See also: LibreWolf. I believe it's more or less the same idea, but more up-to-date.

[–] nour@lemmygrad.ml 8 points 3 years ago (2 children)

Does regular Firefox disrespect privacy in some ways, or is the fork just better for privacy due to the additional privacy protection features listed on that page?

[–] ajz@lemmy.ml 12 points 3 years ago* (last edited 3 years ago)

Default Firefox is full of Google related options and iirc telemetry and studies is on by default. That can be annoying if one uses more than one FF profile. Of course you can manually change those settings or create a tweaked user.js or install Librewolf or Seamonkey or Firedragon or Icecat etc.

[–] pixelate@lemmy.ml 7 points 3 years ago (1 children)

Normal Firefox is just worse by default, you can configure both to be almost identical

[–] helix@lemmy.ml 2 points 3 years ago (1 children)

There's the possibility of a hardened user.js, e.g. this one by pyllyukko on Github to set many of these configuration items in a more secure or privacy-respecting way.

[–] pixelate@lemmy.ml 1 points 3 years ago (1 children)

That seems to do a lot!

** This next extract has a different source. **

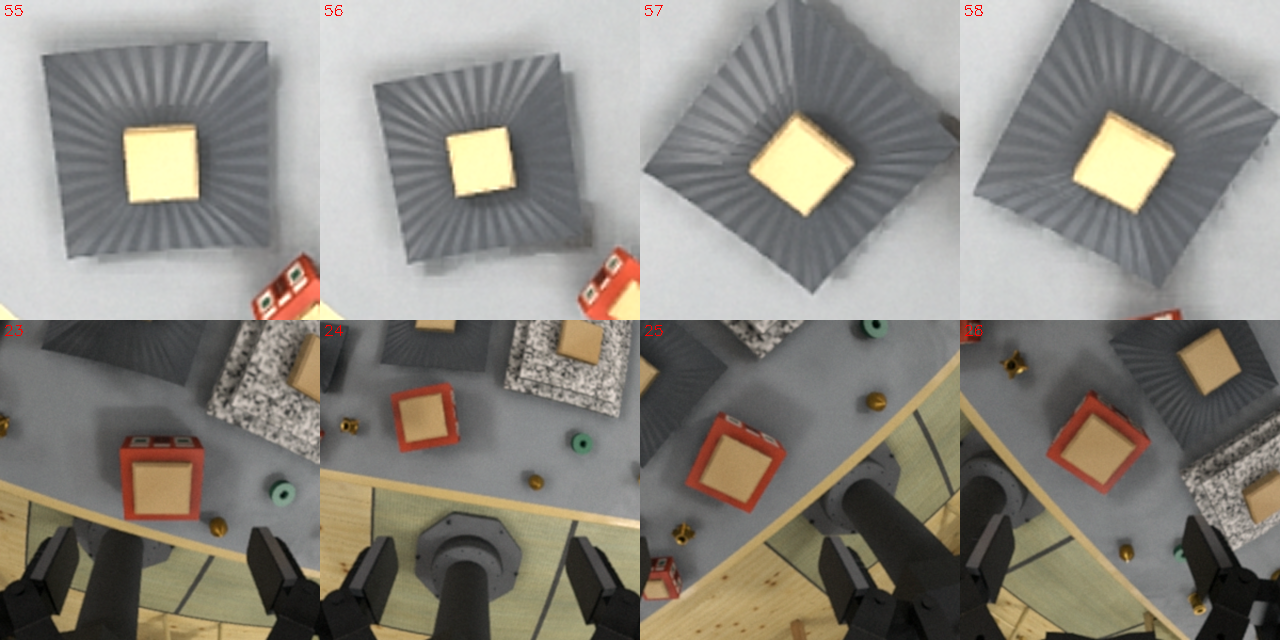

Would you recommend using that instead of hardening manually?

[–] helix@lemmy.ml 1 points 3 years ago

Everything is commented, so I'd go through the user.js once in a while and copy it to my own. I don't use all of the settings.

[–] miguel@lemmy.ml 8 points 3 years ago

I like IceCat (and the logo is so cute 💖 ). There is also Abrowser from the Trisquel GNU/Linux project. For me the best 100% free/libre Firefox fork. Includes its own Add-on site and a better user experience than IceCat.

[–] Echedenyan@lemmy.ml 6 points 3 years ago (1 children)

Is there an APT external repository for IceCat?

[–] onlooker@lemmy.ml 6 points 3 years ago (1 children)

It's very nice and all, but keep in mind that it was last updated two years ago, on June 2019.

[–] Echedenyan@lemmy.ml 5 points 3 years ago (1 children)

https://git.savannah.gnu.org/cgit/gnuzilla.git

The problem is the FTP, but the Git repository is up-to-date.

[–] onlooker@lemmy.ml 6 points 3 years ago (2 children)

My bad then. In my defense, it's not immediately apparent that the project is still being updated.

[–] adrianmalacoda@lemmy.ml 4 points 3 years ago

Guix provides a more up-to-date IceCat, but warns that "IceCat 78 has not yet been released by the upstream IceCat project. This is a preview release, and does not currently meet the privacy-respecting standards of the IceCat project."

I had no idea this was still the case.